Friday, May 27, 2011

What a Sc#mb#g: Former NASDAQ Managing Director, Donald L. Johnson, pleads guilty to SEC insider trading charges

Dr. David Krause, Applied Investment Management program director at Marquette University, said, “Unfortunately, these headlines are far too common. After reading the SEC’s charges and the accompanying stories about this case, I hope he gets full justice. The integrity of the financial markets took a severe blow in 2008 and now this? I understand why so many Americans are distrustful of those in high places within the securities industry. This guy is a sc#mb#g and I hope that anyone else thinking about doing something like this realizes that the SEC is watching and will prosecute perpetrators like Johnson to the maximum.”
  
The Securities and Exchange Commission filed a civil injunctive action in the United States District Court for the Southern District of New York charging Donald L. Johnson, a former managing director of The NASDAQ Stock Market, with multiple instances of insider trading.
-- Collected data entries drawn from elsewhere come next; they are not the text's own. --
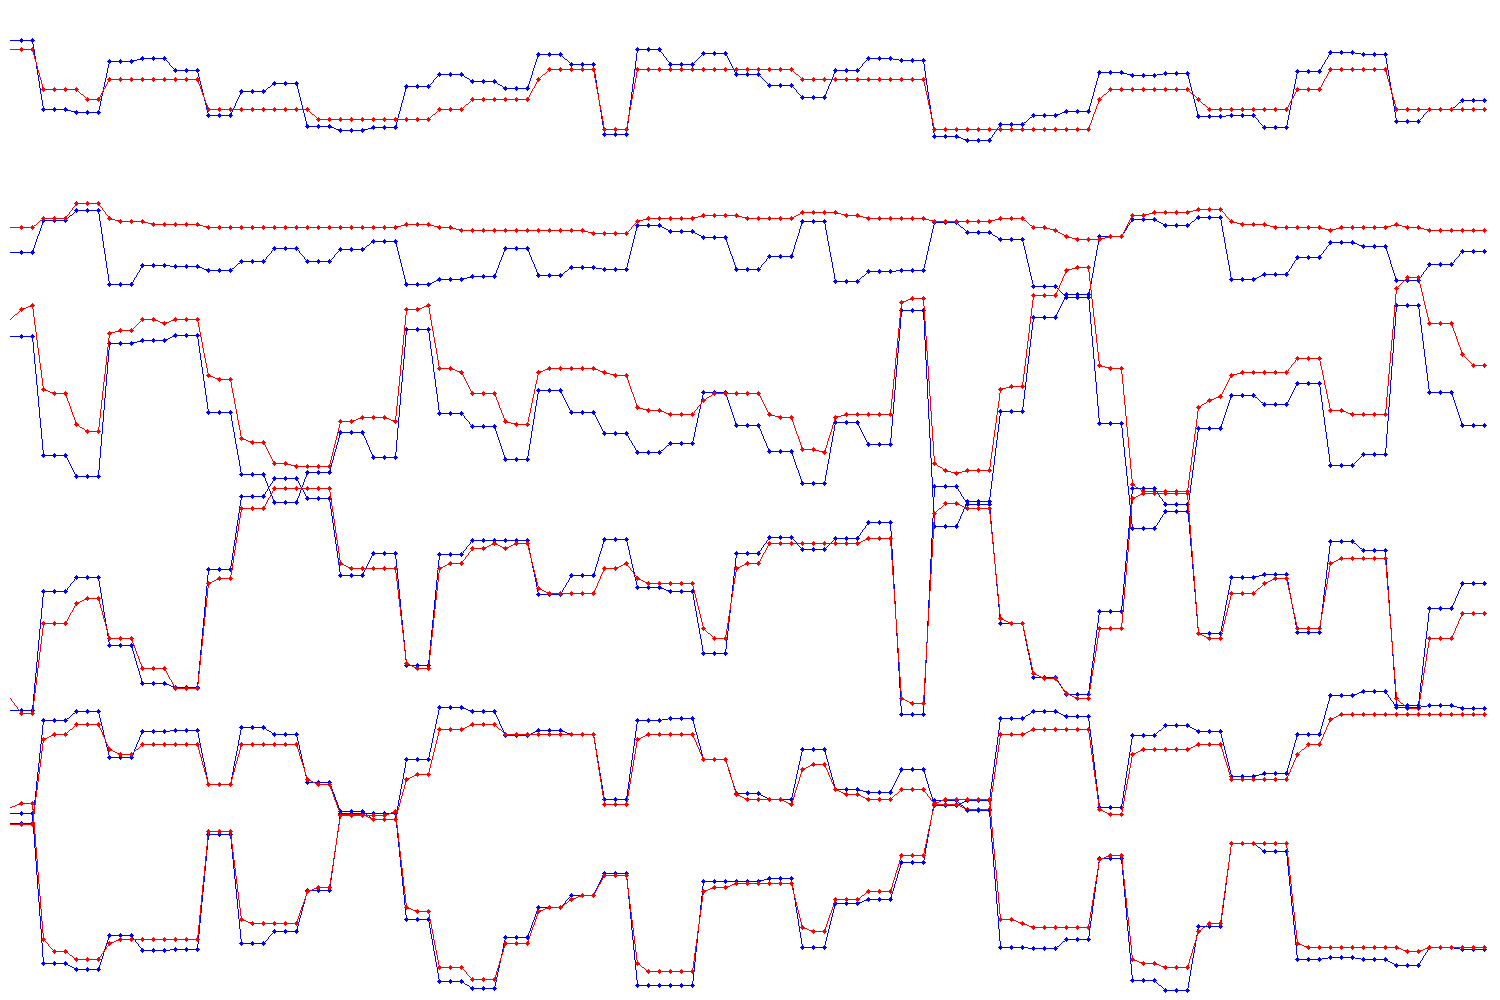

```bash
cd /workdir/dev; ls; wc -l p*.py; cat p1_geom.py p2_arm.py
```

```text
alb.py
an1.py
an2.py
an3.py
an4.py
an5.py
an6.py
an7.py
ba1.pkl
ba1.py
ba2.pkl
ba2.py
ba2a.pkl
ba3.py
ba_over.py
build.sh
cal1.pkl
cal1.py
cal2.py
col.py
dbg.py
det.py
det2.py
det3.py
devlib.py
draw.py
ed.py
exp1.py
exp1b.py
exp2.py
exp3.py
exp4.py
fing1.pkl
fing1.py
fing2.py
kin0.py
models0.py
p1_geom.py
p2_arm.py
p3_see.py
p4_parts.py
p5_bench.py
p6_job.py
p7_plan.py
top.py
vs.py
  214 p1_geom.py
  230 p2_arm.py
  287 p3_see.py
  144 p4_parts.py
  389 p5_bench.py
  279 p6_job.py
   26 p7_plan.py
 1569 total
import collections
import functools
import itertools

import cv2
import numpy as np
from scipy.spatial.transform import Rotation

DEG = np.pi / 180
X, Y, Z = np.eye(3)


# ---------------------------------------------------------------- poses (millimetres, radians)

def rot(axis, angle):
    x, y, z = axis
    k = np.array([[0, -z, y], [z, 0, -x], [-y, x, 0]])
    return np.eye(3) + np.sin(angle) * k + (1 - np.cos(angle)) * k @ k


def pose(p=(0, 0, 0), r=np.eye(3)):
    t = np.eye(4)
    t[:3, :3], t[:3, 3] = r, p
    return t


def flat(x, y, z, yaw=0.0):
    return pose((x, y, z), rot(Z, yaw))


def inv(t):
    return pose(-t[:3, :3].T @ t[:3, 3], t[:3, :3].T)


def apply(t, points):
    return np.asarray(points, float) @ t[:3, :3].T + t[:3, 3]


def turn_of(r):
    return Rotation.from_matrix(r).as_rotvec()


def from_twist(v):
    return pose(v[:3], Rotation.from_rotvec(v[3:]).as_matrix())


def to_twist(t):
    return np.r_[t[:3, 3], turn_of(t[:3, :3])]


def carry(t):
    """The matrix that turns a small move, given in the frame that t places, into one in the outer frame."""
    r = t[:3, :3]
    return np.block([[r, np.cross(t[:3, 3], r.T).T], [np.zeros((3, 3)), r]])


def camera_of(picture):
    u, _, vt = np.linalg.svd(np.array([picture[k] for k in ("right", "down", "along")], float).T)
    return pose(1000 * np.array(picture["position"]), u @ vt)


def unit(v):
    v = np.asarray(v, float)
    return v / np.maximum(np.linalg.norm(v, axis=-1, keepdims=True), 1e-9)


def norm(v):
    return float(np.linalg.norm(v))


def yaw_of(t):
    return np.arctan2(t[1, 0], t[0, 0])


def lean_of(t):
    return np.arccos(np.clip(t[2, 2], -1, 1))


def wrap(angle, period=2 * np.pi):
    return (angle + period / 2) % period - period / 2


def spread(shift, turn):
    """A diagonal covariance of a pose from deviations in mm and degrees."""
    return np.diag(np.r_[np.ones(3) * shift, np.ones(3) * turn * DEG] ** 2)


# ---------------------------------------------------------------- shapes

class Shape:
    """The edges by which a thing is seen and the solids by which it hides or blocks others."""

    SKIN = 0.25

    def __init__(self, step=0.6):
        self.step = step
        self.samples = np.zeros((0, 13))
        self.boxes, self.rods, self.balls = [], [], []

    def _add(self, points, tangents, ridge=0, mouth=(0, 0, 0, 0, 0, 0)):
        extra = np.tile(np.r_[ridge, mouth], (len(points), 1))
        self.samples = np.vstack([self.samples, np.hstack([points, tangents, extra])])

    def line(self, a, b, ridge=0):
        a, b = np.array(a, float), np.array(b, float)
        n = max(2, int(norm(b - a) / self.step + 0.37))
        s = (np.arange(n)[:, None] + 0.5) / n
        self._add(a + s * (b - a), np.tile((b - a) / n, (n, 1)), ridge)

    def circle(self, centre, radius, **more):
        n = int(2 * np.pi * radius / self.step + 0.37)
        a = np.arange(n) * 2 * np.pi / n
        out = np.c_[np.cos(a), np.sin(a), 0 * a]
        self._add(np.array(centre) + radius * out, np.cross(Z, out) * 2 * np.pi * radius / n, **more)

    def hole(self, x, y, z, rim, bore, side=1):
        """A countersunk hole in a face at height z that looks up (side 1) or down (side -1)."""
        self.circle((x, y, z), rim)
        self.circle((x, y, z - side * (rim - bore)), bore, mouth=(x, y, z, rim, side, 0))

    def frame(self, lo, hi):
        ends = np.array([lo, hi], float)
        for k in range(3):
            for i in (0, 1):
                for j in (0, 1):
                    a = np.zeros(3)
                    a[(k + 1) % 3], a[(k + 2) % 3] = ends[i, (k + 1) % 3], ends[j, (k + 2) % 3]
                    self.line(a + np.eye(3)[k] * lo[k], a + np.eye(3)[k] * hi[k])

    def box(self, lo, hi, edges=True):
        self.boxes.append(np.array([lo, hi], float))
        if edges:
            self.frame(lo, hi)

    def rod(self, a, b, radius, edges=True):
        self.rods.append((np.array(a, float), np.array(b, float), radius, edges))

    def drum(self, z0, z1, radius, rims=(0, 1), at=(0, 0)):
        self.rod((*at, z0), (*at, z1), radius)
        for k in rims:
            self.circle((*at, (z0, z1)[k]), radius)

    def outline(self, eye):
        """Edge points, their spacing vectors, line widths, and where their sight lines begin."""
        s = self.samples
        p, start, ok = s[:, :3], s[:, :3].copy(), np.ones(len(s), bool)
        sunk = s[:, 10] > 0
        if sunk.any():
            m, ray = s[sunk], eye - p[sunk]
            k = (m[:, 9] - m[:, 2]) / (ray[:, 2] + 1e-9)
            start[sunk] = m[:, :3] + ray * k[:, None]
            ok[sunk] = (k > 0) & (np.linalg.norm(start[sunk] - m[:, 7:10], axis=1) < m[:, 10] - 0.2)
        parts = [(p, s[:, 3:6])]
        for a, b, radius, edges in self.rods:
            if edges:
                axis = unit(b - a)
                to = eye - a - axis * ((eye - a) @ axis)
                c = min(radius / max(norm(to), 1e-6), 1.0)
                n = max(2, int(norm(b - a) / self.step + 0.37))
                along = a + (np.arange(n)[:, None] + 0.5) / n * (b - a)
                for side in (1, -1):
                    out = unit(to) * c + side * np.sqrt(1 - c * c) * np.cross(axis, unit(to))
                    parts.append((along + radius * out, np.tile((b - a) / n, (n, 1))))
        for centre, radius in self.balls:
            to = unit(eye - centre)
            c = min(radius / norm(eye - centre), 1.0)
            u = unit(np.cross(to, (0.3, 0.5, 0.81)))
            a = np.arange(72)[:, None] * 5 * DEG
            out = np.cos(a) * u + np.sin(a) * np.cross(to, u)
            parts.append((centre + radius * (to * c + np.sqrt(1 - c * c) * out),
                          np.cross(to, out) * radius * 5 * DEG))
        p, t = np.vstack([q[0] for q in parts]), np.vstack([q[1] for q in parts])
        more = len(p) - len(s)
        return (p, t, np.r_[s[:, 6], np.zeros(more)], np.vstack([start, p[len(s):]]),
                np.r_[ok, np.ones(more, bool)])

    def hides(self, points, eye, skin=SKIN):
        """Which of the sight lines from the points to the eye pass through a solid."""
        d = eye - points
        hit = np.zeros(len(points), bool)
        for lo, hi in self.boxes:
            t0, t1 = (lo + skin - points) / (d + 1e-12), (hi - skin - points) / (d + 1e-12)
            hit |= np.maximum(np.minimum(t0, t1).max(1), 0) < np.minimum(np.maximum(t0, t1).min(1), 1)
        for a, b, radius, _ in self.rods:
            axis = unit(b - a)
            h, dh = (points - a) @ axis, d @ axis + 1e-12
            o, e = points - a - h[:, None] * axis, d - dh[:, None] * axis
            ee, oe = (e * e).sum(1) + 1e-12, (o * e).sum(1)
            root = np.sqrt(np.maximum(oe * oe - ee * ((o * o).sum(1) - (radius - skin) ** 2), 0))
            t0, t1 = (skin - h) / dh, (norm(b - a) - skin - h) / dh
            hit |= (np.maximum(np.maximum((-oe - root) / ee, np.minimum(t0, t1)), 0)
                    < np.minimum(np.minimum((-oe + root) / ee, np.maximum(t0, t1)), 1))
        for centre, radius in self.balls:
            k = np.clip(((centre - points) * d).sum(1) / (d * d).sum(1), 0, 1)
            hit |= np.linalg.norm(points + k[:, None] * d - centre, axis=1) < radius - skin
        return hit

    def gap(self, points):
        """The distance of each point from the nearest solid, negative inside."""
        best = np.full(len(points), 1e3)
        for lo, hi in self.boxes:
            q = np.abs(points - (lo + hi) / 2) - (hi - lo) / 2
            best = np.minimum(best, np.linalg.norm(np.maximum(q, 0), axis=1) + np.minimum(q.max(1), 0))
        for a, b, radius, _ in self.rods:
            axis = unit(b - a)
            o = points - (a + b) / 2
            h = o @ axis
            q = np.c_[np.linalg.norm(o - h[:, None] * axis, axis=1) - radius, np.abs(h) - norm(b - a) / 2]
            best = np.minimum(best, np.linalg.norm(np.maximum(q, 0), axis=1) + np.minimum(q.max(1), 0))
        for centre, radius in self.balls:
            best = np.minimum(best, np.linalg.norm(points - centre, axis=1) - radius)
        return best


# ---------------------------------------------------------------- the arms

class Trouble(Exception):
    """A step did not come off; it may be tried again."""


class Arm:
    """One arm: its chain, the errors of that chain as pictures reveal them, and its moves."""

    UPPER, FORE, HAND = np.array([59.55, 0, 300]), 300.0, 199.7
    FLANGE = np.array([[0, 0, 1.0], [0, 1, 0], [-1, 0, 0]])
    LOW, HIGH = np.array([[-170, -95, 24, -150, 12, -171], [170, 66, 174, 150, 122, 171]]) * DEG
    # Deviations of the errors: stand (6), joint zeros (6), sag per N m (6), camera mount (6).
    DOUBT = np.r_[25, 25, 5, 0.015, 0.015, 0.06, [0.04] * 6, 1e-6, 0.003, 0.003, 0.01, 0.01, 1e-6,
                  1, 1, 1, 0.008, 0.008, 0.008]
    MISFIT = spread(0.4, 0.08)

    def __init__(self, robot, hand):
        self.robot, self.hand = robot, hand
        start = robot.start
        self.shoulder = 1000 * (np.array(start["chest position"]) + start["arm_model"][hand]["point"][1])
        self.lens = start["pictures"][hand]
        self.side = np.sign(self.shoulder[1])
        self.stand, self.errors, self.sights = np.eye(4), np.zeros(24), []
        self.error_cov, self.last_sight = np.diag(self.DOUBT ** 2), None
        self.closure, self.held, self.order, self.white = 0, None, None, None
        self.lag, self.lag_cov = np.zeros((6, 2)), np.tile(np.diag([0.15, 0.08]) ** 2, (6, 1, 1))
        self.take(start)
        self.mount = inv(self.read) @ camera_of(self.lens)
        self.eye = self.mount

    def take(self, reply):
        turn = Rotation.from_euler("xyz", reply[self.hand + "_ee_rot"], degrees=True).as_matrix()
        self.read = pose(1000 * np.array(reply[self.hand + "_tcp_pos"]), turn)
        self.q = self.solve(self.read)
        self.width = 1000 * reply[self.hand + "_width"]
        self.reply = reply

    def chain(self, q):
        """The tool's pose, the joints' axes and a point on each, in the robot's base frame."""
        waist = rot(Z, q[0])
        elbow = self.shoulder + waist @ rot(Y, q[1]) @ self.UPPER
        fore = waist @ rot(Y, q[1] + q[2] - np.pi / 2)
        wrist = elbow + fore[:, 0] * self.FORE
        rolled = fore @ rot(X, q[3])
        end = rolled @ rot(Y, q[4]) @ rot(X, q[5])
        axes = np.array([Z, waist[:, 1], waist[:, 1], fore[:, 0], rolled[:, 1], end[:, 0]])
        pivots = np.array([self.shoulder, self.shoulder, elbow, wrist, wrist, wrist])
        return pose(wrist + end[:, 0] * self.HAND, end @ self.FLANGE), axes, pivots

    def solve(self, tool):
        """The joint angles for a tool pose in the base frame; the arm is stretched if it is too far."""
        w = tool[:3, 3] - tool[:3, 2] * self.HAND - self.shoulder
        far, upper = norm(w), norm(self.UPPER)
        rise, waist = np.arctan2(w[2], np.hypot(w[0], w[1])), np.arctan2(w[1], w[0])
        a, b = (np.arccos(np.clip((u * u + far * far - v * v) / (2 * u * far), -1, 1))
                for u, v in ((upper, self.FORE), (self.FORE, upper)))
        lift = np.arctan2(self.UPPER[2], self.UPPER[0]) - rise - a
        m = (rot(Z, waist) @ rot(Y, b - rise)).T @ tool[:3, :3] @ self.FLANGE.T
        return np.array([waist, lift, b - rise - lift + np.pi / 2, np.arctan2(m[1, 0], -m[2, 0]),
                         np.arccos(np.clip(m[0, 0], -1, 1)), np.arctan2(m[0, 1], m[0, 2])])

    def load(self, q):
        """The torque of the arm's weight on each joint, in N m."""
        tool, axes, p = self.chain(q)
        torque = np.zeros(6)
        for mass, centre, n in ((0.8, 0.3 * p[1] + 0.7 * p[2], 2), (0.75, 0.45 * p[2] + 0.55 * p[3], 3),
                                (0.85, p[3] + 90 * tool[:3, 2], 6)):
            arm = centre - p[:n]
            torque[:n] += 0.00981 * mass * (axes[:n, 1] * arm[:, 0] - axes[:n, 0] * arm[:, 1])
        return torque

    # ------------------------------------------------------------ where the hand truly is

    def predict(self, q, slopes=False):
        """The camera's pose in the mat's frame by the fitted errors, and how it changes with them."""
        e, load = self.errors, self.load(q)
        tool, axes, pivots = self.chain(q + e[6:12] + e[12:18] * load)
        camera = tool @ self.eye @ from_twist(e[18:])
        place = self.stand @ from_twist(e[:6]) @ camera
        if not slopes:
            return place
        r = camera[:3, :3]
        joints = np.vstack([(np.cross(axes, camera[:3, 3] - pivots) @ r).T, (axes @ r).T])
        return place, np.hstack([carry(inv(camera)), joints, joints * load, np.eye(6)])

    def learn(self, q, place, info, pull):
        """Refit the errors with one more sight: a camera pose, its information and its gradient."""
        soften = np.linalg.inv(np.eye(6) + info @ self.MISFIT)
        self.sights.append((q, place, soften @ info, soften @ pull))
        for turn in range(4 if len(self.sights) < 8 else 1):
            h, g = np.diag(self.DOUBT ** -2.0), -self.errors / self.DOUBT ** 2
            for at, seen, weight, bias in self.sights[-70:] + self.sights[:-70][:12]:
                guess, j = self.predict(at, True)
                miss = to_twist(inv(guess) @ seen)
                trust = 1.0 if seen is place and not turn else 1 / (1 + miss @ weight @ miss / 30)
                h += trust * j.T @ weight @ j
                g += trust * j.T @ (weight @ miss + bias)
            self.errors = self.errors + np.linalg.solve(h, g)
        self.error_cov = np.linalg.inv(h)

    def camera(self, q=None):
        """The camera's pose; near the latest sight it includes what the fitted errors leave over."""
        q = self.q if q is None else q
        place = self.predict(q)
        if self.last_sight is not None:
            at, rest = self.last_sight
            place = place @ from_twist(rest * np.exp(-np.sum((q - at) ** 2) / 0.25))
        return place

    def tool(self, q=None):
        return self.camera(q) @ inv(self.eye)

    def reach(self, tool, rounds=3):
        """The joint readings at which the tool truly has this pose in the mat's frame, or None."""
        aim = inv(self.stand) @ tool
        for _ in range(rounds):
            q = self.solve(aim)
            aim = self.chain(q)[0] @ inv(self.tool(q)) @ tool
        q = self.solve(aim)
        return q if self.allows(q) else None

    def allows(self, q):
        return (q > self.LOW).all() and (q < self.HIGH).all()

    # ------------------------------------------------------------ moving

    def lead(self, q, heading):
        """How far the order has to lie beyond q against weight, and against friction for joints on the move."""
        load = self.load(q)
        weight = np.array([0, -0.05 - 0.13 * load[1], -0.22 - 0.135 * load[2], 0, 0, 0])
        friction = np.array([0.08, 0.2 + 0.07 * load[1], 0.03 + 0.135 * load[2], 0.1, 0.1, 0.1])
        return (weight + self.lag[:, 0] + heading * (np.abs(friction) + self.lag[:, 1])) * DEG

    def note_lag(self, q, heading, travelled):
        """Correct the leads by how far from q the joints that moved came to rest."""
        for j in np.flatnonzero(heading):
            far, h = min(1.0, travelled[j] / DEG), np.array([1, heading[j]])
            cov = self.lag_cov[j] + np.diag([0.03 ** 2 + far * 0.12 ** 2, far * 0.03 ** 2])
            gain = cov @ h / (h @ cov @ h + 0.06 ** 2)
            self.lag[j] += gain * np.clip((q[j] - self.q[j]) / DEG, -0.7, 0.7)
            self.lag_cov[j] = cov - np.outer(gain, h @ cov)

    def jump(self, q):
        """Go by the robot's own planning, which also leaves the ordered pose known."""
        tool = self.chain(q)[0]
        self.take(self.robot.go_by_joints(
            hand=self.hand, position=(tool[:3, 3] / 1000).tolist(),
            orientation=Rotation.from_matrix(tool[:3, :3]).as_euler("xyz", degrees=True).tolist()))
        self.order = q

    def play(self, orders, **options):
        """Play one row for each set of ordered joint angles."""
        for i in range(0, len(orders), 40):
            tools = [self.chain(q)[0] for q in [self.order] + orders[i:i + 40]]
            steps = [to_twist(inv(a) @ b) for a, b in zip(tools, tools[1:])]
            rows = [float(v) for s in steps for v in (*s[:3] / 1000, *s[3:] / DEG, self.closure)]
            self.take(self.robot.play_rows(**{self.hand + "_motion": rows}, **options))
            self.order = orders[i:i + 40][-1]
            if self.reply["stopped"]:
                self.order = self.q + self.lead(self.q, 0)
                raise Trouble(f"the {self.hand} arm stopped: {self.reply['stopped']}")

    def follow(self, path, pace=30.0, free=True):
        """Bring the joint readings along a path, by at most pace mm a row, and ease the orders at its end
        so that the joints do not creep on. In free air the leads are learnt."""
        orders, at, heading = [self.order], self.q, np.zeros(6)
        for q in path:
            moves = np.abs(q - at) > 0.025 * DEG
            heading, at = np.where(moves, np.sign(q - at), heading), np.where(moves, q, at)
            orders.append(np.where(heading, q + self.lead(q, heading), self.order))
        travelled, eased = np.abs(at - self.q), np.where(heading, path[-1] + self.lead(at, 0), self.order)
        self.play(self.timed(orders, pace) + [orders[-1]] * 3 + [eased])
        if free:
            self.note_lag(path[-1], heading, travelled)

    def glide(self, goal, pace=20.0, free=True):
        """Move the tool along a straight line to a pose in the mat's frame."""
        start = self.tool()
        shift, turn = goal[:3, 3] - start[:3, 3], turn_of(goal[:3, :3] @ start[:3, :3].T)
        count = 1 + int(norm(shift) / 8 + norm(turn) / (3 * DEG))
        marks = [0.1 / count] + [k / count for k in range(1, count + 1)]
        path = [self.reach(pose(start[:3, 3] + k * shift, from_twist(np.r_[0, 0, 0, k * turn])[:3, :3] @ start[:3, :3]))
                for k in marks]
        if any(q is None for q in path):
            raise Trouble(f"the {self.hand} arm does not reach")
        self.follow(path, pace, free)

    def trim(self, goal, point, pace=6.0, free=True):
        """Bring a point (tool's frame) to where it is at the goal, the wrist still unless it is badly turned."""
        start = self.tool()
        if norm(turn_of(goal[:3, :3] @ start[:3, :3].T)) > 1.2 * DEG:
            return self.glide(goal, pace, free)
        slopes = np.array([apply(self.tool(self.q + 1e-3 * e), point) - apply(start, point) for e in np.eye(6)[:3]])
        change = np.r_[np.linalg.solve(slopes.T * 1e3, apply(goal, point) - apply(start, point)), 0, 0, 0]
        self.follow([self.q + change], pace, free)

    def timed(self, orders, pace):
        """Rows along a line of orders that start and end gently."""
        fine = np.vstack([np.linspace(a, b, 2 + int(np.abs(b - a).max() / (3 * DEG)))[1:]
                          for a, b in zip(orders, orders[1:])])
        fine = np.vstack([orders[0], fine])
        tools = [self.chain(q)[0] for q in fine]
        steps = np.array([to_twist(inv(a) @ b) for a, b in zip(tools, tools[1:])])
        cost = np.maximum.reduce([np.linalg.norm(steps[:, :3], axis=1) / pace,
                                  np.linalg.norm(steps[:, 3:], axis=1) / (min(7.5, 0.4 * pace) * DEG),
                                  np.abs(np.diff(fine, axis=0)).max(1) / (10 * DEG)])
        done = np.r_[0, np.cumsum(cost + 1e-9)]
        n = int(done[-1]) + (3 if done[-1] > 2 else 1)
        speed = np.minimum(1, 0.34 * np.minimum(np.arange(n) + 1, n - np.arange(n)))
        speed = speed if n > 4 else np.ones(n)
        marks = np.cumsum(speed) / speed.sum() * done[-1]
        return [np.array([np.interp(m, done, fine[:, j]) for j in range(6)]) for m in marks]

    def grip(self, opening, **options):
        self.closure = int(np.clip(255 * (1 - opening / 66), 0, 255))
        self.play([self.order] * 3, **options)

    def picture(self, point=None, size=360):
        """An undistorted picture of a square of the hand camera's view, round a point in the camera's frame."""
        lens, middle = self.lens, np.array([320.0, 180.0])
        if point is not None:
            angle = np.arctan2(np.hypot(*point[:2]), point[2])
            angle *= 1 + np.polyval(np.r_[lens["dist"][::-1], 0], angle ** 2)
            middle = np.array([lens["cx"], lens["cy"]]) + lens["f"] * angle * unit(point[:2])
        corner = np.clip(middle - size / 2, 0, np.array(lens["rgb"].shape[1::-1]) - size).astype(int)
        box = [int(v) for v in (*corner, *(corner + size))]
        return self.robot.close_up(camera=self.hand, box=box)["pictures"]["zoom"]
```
The SEC’s statement can be found at this link:   http://tinyurl.com/3cawbms.

In a story from the News & Observer (http://tinyurl.com/3pyydrg) it was reported that a former NASDAQ manager pleaded guilty Thursday to stock fraud after admitting that he made more than $600,000 on insider trading. Donald L. Johnson, 56, was a managing director on NASDAQ's market intelligence desk until he retired in 2009. Johnson admitted to eight trades between 2006 and 2009 in which he profited roughly $641,000 from information that hadn't been publicly disclosed, prosecutor Justin Goodyear said. In some cases, he bought company shares to capitalize on favorable news; in other cases he used short sales to profit on bad news that sent shares tumbling. The trades were done in his wife's name, Goodyear said.

Prosecutors estimate that Johnson actually earned more than $750,000 from insider trading. In one 2007 trade, Johnson made $175,000 by purchasing shares of United Therapeutics before successful trial results were announced for one of its drugs - Viveta, now called Tyvaso. In 2009, Johnson admitted using insider information to purchase additional shares of United Therapeutics ahead of federal approval for Tyvaso. Johnson profited by nearly $111,000 on that transaction.

Johnson also earned $34,000 in 2006 by trading ahead of the announcement of Digene Corp.'s president by short-selling the company's shares. Other companies in which Johnson used insider information to profit include Central Garden and Pet Co., Idexx Laboratories Inc. and Pharmaceutical Product Development Inc.

In a conference call with reporters, Assistant Attorney General Lanny Breuer said the market intelligence desk Johnson worked for provided client relations for companies traded on the NASDAQ. Companies that might have news that would move financial markets or affect shares' trading levels could consult with the market intelligence desk to help understand how markets would react to the news.

"Mr. Johnson was in fact a fox in a henhouse," Breuer said. "Mr. Johnson's actions were a brazen abuse of power. He cheated the system to line his own pockets."

"Don Johnson used sensitive, confidential information as an executive at NASDAQ to pad his retirement by more than $600,000," said Neil MacBride, U.S. attorney for the Eastern District of Virginia. "He thought he could get away with it by using his wife's account and making relatively small trades just a few times a year. But he learned what every other trader on Wall Street must now realize: We're watching."

Johnson faces up to 20 years in prison when he is sentenced Aug. 12. Also Thursday, the Securities and Exchange Commission filed related civil charges against Johnson in federal court in New York.